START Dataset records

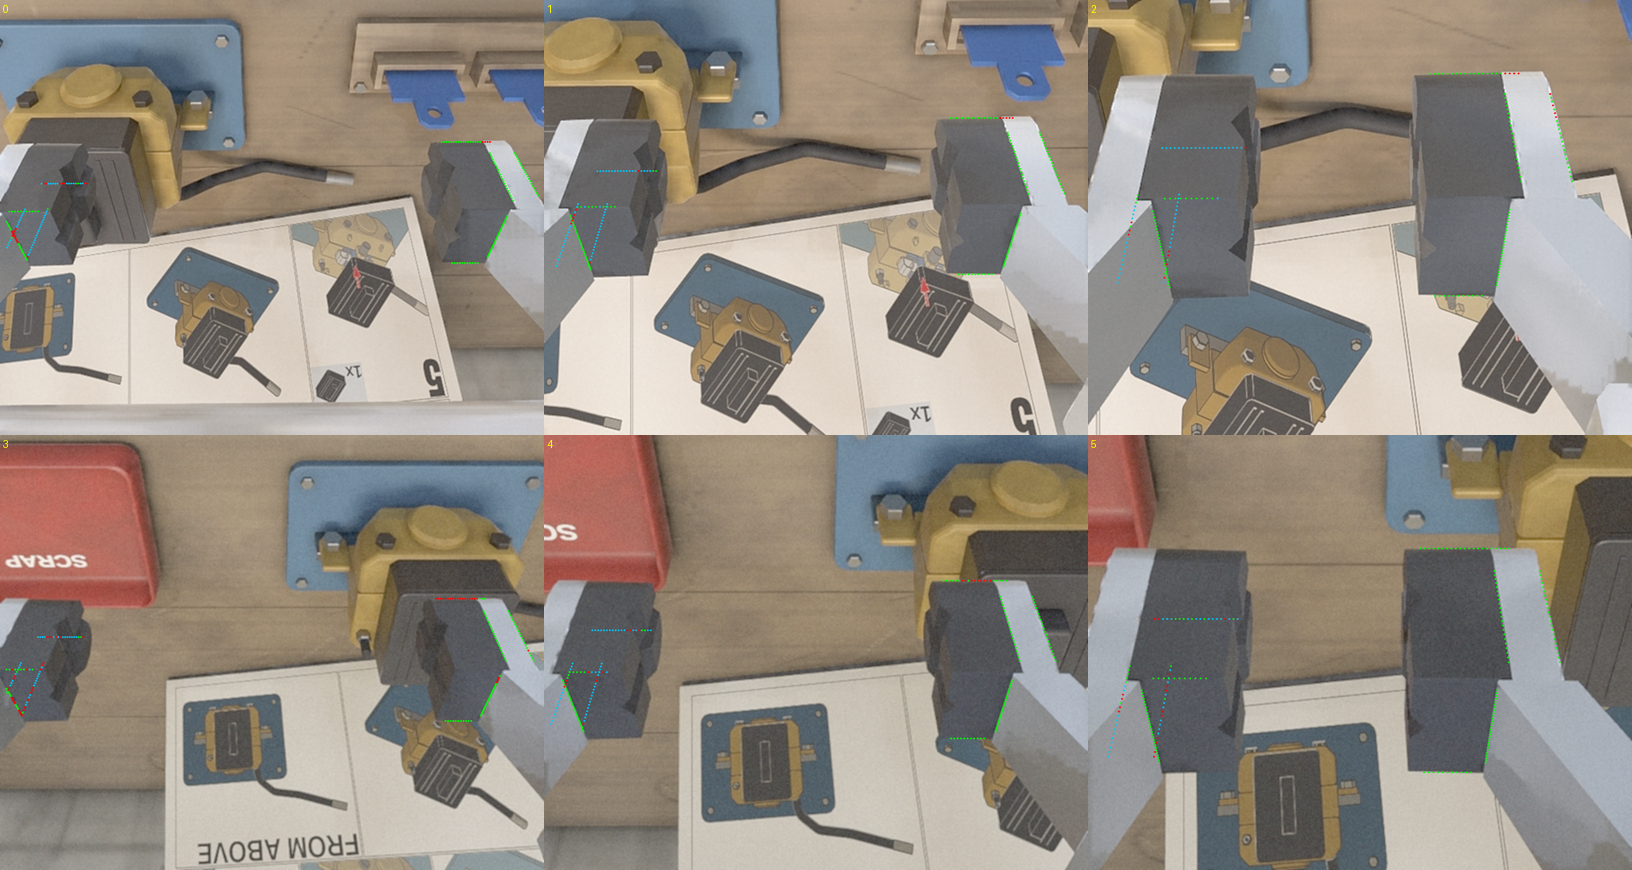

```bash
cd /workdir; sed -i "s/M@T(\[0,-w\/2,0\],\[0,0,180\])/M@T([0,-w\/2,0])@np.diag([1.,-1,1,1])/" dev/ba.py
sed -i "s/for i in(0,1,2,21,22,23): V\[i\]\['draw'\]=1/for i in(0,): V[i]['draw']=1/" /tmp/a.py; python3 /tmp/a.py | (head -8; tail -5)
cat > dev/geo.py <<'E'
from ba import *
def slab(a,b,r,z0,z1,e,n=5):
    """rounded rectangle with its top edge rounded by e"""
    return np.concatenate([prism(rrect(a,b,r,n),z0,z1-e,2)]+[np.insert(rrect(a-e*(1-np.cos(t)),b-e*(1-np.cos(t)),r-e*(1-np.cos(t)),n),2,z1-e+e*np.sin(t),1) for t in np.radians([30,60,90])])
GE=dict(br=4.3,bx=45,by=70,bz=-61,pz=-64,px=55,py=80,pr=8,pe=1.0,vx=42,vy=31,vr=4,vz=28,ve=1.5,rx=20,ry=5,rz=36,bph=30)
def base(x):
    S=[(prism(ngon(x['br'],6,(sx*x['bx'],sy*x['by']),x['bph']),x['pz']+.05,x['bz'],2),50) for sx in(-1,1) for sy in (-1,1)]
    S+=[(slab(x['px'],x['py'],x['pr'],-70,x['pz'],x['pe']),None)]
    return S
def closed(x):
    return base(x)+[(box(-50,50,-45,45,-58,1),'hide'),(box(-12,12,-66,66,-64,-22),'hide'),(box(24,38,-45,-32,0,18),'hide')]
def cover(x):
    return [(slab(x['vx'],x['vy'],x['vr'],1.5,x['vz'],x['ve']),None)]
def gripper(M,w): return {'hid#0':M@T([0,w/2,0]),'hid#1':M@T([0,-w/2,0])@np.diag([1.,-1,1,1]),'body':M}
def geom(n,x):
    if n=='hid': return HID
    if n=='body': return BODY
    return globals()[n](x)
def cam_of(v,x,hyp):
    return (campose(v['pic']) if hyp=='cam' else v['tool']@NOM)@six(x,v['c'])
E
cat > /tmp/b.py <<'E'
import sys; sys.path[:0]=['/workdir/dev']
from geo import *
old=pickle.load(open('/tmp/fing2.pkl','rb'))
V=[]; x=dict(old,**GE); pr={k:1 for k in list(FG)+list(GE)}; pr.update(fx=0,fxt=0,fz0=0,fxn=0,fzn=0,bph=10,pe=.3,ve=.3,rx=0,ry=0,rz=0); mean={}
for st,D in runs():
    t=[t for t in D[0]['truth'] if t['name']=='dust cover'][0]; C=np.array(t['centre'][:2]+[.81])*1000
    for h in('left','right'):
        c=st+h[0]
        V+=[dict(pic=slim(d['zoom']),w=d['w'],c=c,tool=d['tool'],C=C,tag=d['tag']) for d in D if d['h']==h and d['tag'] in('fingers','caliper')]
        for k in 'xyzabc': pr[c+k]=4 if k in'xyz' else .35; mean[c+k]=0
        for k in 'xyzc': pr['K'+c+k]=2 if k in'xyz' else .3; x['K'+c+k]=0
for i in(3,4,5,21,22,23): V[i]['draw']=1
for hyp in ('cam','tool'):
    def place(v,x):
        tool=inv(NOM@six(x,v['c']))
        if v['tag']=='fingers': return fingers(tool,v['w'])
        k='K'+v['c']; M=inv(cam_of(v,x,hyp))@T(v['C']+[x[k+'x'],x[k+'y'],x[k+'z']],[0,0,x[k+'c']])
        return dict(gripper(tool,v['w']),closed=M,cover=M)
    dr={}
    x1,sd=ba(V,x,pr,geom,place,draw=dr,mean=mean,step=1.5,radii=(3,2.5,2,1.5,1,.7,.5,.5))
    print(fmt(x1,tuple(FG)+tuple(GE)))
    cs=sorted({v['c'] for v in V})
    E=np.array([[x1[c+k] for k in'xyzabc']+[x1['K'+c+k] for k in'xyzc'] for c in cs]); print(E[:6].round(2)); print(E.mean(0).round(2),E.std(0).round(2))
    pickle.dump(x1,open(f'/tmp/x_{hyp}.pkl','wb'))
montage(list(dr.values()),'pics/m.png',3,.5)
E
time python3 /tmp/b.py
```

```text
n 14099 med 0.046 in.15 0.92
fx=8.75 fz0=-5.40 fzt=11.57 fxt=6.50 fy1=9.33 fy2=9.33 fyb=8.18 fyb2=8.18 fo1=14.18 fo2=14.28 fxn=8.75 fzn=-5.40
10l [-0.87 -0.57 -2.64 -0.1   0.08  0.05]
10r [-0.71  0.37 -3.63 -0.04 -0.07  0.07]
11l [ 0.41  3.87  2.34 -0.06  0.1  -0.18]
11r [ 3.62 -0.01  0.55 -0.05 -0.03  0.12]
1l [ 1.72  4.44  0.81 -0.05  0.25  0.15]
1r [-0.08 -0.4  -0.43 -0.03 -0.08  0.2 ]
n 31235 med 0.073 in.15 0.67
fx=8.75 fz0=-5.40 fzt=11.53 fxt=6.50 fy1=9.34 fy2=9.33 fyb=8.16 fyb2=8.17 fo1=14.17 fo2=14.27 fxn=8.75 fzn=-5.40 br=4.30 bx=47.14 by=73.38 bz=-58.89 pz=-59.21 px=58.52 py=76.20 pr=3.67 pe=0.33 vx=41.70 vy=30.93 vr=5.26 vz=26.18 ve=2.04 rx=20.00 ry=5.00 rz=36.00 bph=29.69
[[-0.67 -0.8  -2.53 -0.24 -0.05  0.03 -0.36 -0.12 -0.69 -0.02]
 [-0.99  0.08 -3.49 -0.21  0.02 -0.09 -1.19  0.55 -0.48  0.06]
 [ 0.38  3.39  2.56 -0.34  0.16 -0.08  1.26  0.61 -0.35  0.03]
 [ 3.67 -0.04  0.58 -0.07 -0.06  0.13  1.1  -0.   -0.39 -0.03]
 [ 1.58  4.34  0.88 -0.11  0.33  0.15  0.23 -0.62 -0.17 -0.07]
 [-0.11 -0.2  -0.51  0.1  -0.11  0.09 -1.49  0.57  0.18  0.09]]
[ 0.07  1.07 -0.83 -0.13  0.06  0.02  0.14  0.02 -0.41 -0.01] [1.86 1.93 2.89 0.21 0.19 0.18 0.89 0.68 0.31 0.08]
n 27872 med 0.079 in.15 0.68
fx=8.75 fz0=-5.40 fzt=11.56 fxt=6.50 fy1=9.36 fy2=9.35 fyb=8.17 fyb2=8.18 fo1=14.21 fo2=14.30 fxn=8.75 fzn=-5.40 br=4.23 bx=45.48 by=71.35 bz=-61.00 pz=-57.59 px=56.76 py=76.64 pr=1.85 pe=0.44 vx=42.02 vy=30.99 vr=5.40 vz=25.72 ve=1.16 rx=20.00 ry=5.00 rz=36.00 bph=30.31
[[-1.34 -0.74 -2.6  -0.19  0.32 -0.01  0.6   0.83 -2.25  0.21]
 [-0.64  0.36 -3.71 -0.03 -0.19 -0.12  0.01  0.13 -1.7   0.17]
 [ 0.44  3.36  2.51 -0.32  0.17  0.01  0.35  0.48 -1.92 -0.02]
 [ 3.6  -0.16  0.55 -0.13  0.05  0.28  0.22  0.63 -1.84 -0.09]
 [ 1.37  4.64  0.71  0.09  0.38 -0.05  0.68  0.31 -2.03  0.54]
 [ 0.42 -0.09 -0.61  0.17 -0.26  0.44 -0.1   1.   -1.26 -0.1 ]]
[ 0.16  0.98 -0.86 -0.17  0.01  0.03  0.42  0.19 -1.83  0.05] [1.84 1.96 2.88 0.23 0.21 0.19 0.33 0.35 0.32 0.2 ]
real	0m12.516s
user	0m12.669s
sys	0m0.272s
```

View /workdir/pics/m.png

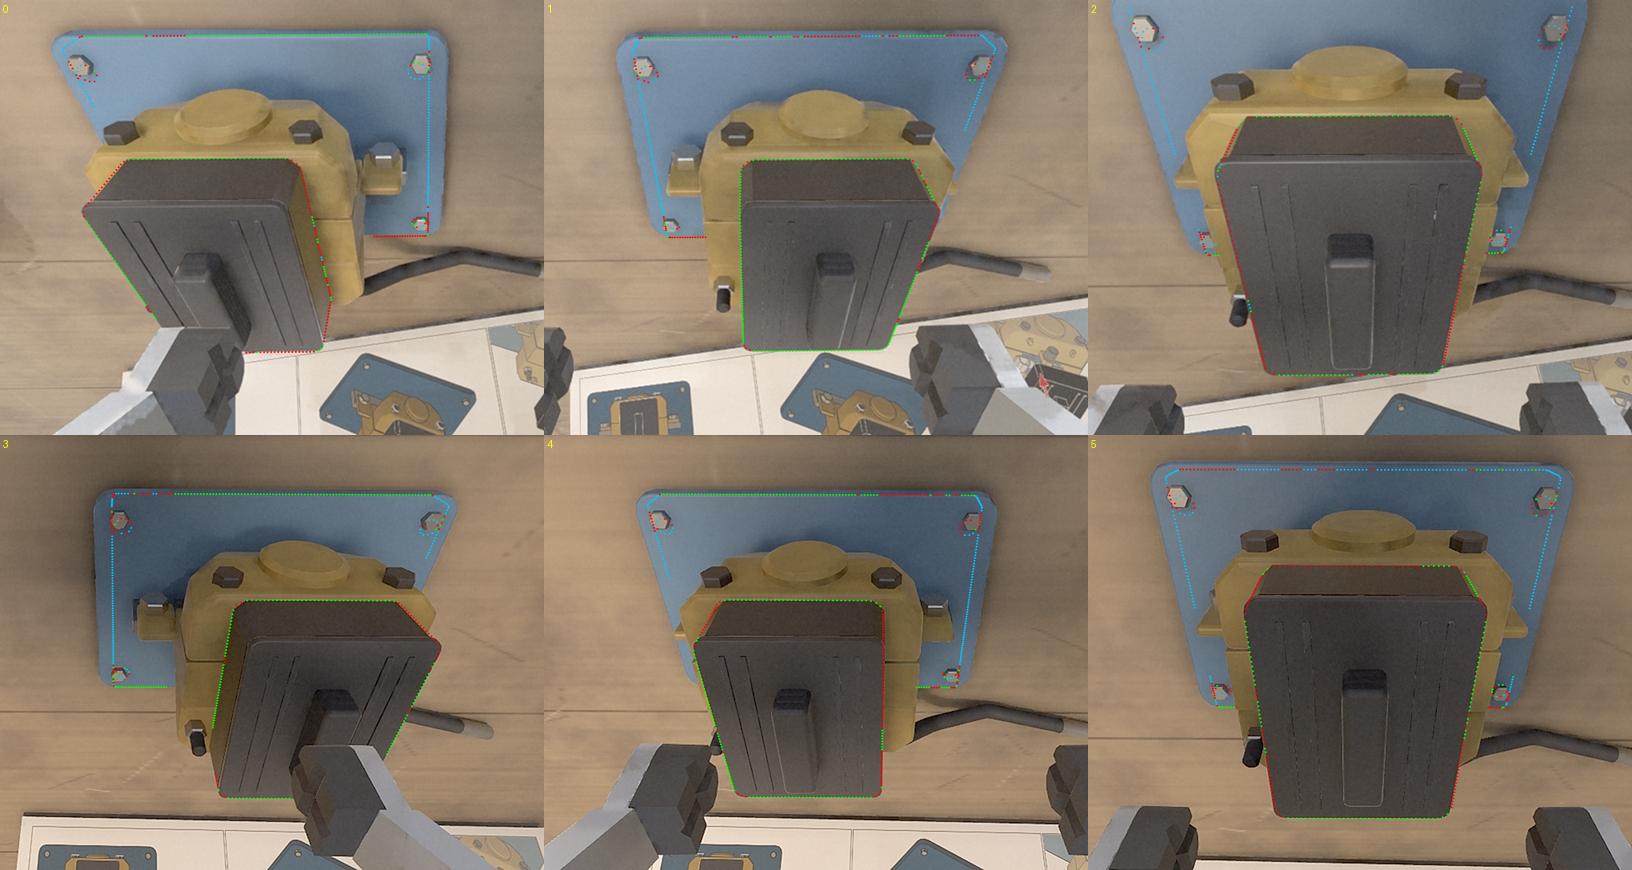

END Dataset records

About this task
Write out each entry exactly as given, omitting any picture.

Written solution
```bash
cd /workdir; sed -i "s/M@T(\[0,-w\/2,0\],\[0,0,180\])/M@T([0,-w\/2,0])@np.diag([1.,-1,1,1])/" dev/ba.py
sed -i "s/for i in(0,1,2,21,22,23): V\[i\]\['draw'\]=1/for i in(0,): V[i]['draw']=1/" /tmp/a.py; python3 /tmp/a.py | (head -8; tail -5)
cat > dev/geo.py <<'E'
from ba import *
def slab(a,b,r,z0,z1,e,n=5):
    """rounded rectangle with its top edge rounded by e"""
    return np.concatenate([prism(rrect(a,b,r,n),z0,z1-e,2)]+[np.insert(rrect(a-e*(1-np.cos(t)),b-e*(1-np.cos(t)),r-e*(1-np.cos(t)),n),2,z1-e+e*np.sin(t),1) for t in np.radians([30,60,90])])
GE=dict(br=4.3,bx=45,by=70,bz=-61,pz=-64,px=55,py=80,pr=8,pe=1.0,vx=42,vy=31,vr=4,vz=28,ve=1.5,rx=20,ry=5,rz=36,bph=30)
def base(x):
    S=[(prism(ngon(x['br'],6,(sx*x['bx'],sy*x['by']),x['bph']),x['pz']+.05,x['bz'],2),50) for sx in(-1,1) for sy in (-1,1)]
    S+=[(slab(x['px'],x['py'],x['pr'],-70,x['pz'],x['pe']),None)]
    return S
def closed(x):
    return base(x)+[(box(-50,50,-45,45,-58,1),'hide'),(box(-12,12,-66,66,-64,-22),'hide'),(box(24,38,-45,-32,0,18),'hide')]
def cover(x):
    return [(slab(x['vx'],x['vy'],x['vr'],1.5,x['vz'],x['ve']),None)]
def gripper(M,w): return {'hid#0':M@T([0,w/2,0]),'hid#1':M@T([0,-w/2,0])@np.diag([1.,-1,1,1]),'body':M}
def geom(n,x):
    if n=='hid': return HID
    if n=='body': return BODY
    return globals()[n](x)
def cam_of(v,x,hyp):
    return (campose(v['pic']) if hyp=='cam' else v['tool']@NOM)@six(x,v['c'])
E
cat > /tmp/b.py <<'E'
import sys; sys.path[:0]=['/workdir/dev']
from geo import *
old=pickle.load(open('/tmp/fing2.pkl','rb'))
V=[]; x=dict(old,**GE); pr={k:1 for k in list(FG)+list(GE)}; pr.update(fx=0,fxt=0,fz0=0,fxn=0,fzn=0,bph=10,pe=.3,ve=.3,rx=0,ry=0,rz=0); mean={}
for st,D in runs():
    t=[t for t in D[0]['truth'] if t['name']=='dust cover'][0]; C=np.array(t['centre'][:2]+[.81])*1000
    for h in('left','right'):
        c=st+h[0]
        V+=[dict(pic=slim(d['zoom']),w=d['w'],c=c,tool=d['tool'],C=C,tag=d['tag']) for d in D if d['h']==h and d['tag'] in('fingers','caliper')]
        for k in 'xyzabc': pr[c+k]=4 if k in'xyz' else .35; mean[c+k]=0
        for k in 'xyzc': pr['K'+c+k]=2 if k in'xyz' else .3; x['K'+c+k]=0
for i in(3,4,5,21,22,23): V[i]['draw']=1
for hyp in ('cam','tool'):
    def place(v,x):
        tool=inv(NOM@six(x,v['c']))
        if v['tag']=='fingers': return fingers(tool,v['w'])
        k='K'+v['c']; M=inv(cam_of(v,x,hyp))@T(v['C']+[x[k+'x'],x[k+'y'],x[k+'z']],[0,0,x[k+'c']])
        return dict(gripper(tool,v['w']),closed=M,cover=M)
    dr={}
    x1,sd=ba(V,x,pr,geom,place,draw=dr,mean=mean,step=1.5,radii=(3,2.5,2,1.5,1,.7,.5,.5))
    print(fmt(x1,tuple(FG)+tuple(GE)))
    cs=sorted({v['c'] for v in V})
    E=np.array([[x1[c+k] for k in'xyzabc']+[x1['K'+c+k] for k in'xyzc'] for c in cs]); print(E[:6].round(2)); print(E.mean(0).round(2),E.std(0).round(2))
    pickle.dump(x1,open(f'/tmp/x_{hyp}.pkl','wb'))
montage(list(dr.values()),'pics/m.png',3,.5)
E
time python3 /tmp/b.py
```

```text
n 14099 med 0.046 in.15 0.92
fx=8.75 fz0=-5.40 fzt=11.57 fxt=6.50 fy1=9.33 fy2=9.33 fyb=8.18 fyb2=8.18 fo1=14.18 fo2=14.28 fxn=8.75 fzn=-5.40
10l [-0.87 -0.57 -2.64 -0.1   0.08  0.05]
10r [-0.71  0.37 -3.63 -0.04 -0.07  0.07]
11l [ 0.41  3.87  2.34 -0.06  0.1  -0.18]
11r [ 3.62 -0.01  0.55 -0.05 -0.03  0.12]
1l [ 1.72  4.44  0.81 -0.05  0.25  0.15]
1r [-0.08 -0.4  -0.43 -0.03 -0.08  0.2 ]
n 31235 med 0.073 in.15 0.67
fx=8.75 fz0=-5.40 fzt=11.53 fxt=6.50 fy1=9.34 fy2=9.33 fyb=8.16 fyb2=8.17 fo1=14.17 fo2=14.27 fxn=8.75 fzn=-5.40 br=4.30 bx=47.14 by=73.38 bz=-58.89 pz=-59.21 px=58.52 py=76.20 pr=3.67 pe=0.33 vx=41.70 vy=30.93 vr=5.26 vz=26.18 ve=2.04 rx=20.00 ry=5.00 rz=36.00 bph=29.69
[[-0.67 -0.8  -2.53 -0.24 -0.05  0.03 -0.36 -0.12 -0.69 -0.02]
 [-0.99  0.08 -3.49 -0.21  0.02 -0.09 -1.19  0.55 -0.48  0.06]
 [ 0.38  3.39  2.56 -0.34  0.16 -0.08  1.26  0.61 -0.35  0.03]
 [ 3.67 -0.04  0.58 -0.07 -0.06  0.13  1.1  -0.   -0.39 -0.03]
 [ 1.58  4.34  0.88 -0.11  0.33  0.15  0.23 -0.62 -0.17 -0.07]
 [-0.11 -0.2  -0.51  0.1  -0.11  0.09 -1.49  0.57  0.18  0.09]]
[ 0.07  1.07 -0.83 -0.13  0.06  0.02  0.14  0.02 -0.41 -0.01] [1.86 1.93 2.89 0.21 0.19 0.18 0.89 0.68 0.31 0.08]
n 27872 med 0.079 in.15 0.68
fx=8.75 fz0=-5.40 fzt=11.56 fxt=6.50 fy1=9.36 fy2=9.35 fyb=8.17 fyb2=8.18 fo1=14.21 fo2=14.30 fxn=8.75 fzn=-5.40 br=4.23 bx=45.48 by=71.35 bz=-61.00 pz=-57.59 px=56.76 py=76.64 pr=1.85 pe=0.44 vx=42.02 vy=30.99 vr=5.40 vz=25.72 ve=1.16 rx=20.00 ry=5.00 rz=36.00 bph=30.31
[[-1.34 -0.74 -2.6  -0.19  0.32 -0.01  0.6   0.83 -2.25  0.21]
 [-0.64  0.36 -3.71 -0.03 -0.19 -0.12  0.01  0.13 -1.7   0.17]
 [ 0.44  3.36  2.51 -0.32  0.17  0.01  0.35  0.48 -1.92 -0.02]
 [ 3.6  -0.16  0.55 -0.13  0.05  0.28  0.22  0.63 -1.84 -0.09]
 [ 1.37  4.64  0.71  0.09  0.38 -0.05  0.68  0.31 -2.03  0.54]
 [ 0.42 -0.09 -0.61  0.17 -0.26  0.44 -0.1   1.   -1.26 -0.1 ]]
[ 0.16  0.98 -0.86 -0.17  0.01  0.03  0.42  0.19 -1.83  0.05] [1.84 1.96 2.88 0.23 0.21 0.19 0.33 0.35 0.32 0.2 ]
real	0m12.516s
user	0m12.669s
sys	0m0.272s
```

View /workdir/pics/m.png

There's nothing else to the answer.